What is the realm of the state? Up to where does it yield its powers?
What is its control over the lives of its citizens?
All these are mere question of the role of the state on the society. As we delve deeper we then face the bigger question of the distinction between the private sphere and the public?
What is essentially private? And what are to be considered public?
As mentioned in the class reporting, Heywood defined public as institutions of the state that are responsible for the collective organization of community life. While the private sphere are the areas which people can manage for them selves. The artistic sphere is categorized under the private sphere.
I believe that this is the very same delineation between the two that the film Farewell my concubine wants to emphasize on (though I do agree that the distinction between the two spheres are also portrayed on the life of Cheng Dieyi as perceived and lived, as an actor of the Peking Opera and as concubine Yu ).
The film Farewell my Concubine is not just a critique of the Cultural Revolution in China. It did not only show what the reporters of this class argued, how China lost its higher art because of the Cultural Revolution. For the want of a better and new society, everything that belonged to the old society must be destroyed. To depict how the communists applied and practiced these thoughts, the film spent a great fraction of its time in showing how cups of jade are broken and how costumes are burnt and finally how actors of the Peking opera are dragged to the streets to be humiliated.
More than a critique of the Cultural Revolution, it is I believe a critique on the interference of the state on what is considered the private sphere of the citizens.
I go back to what I consider the most controversial question raised in the film.

Cheng Dieyi asks, “ Why does the concubine have to die?”

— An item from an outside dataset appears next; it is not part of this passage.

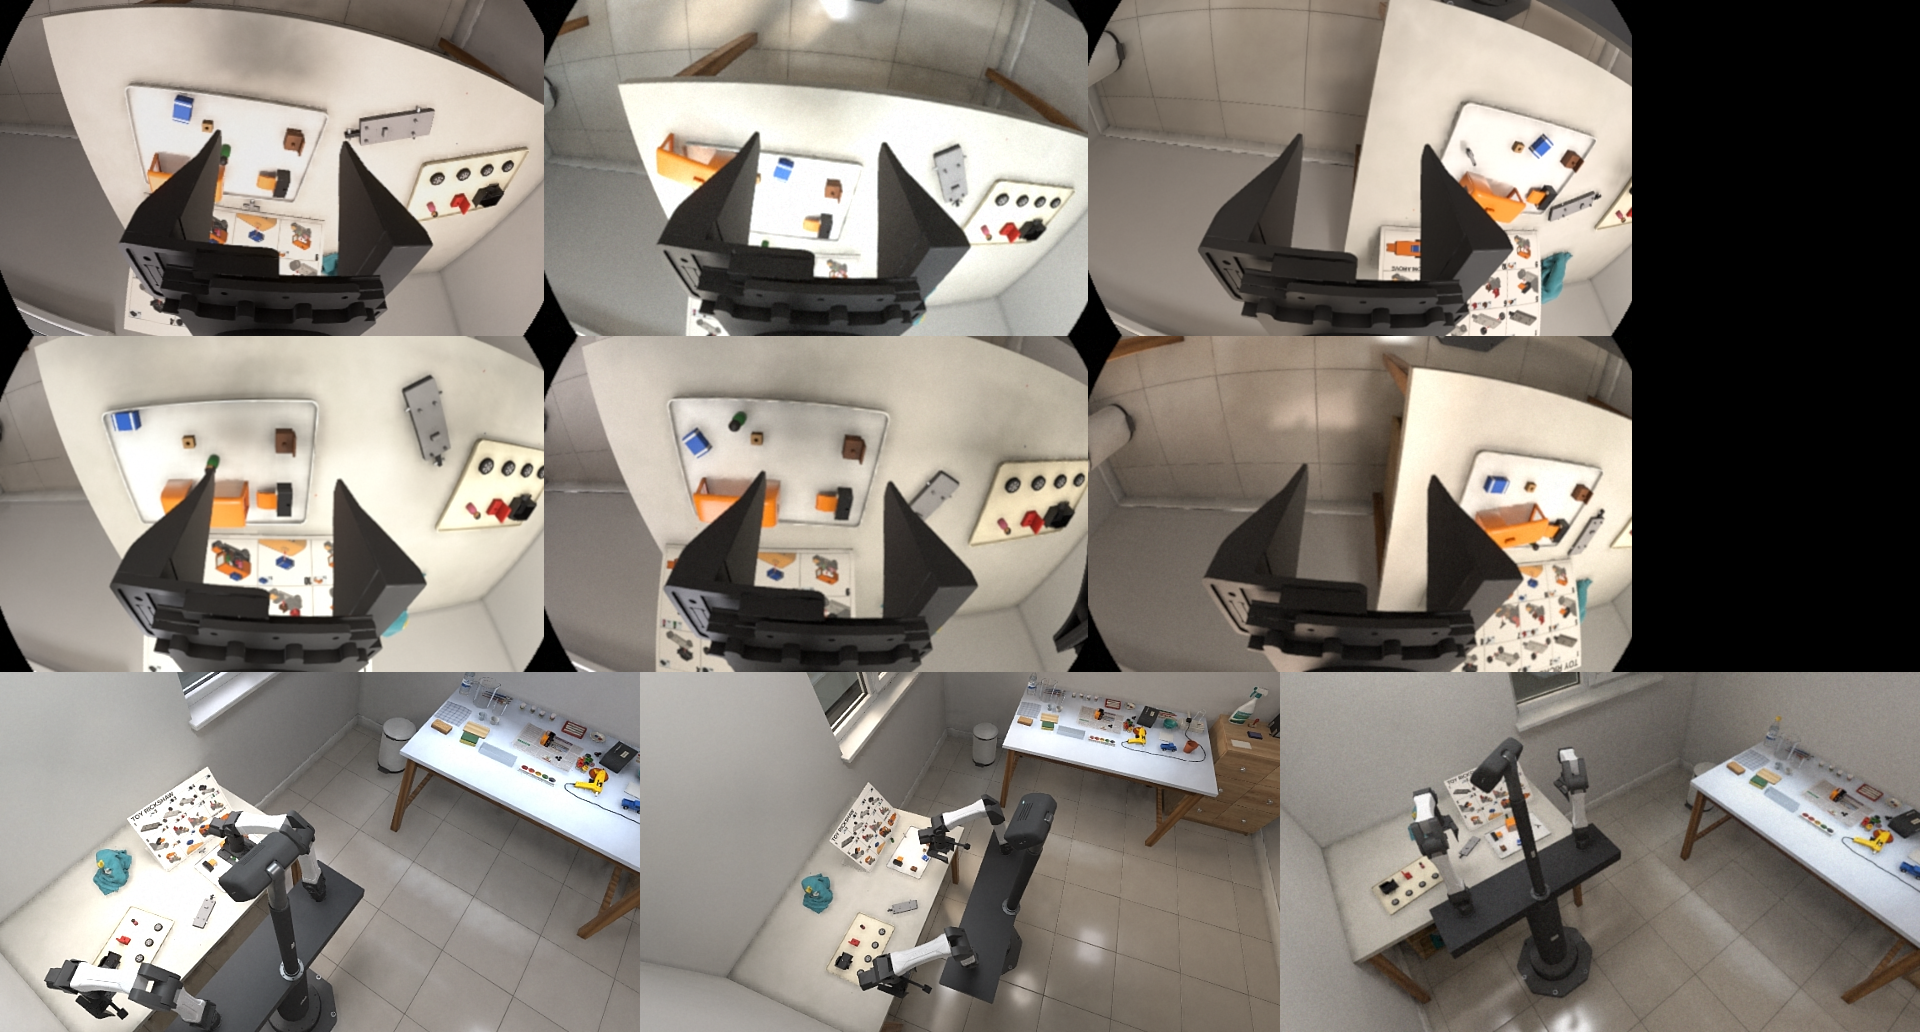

Cheng Dieyi represents the Peking opera. He represents what the film stresses that culture is part of the private sphere and that the state should get its hands off it. We see that the Peking opera flourished so does the life of Dieyi even as the dynasty fell, as the Japanese came, won and eventually was defeated. This was attributed to the fact that it was relatively left alone. We remember how student protesters get dismissed when they demanded Dieyi to be politically involved just before the Japanese invaded China. The Japanese never intervened in the Peking Opera. The backdrop changes but the play utterly remained the same. The situation is however different when the communists won for they not only tried to change the Peking Opera, they branded its practice as counter-revolutionary and prohibited it. In this sense, the Peking Opera dies when the sate came in.

Cheng Dieyi eventually commits suicide, until his final moments, played the role of Concubine Yu.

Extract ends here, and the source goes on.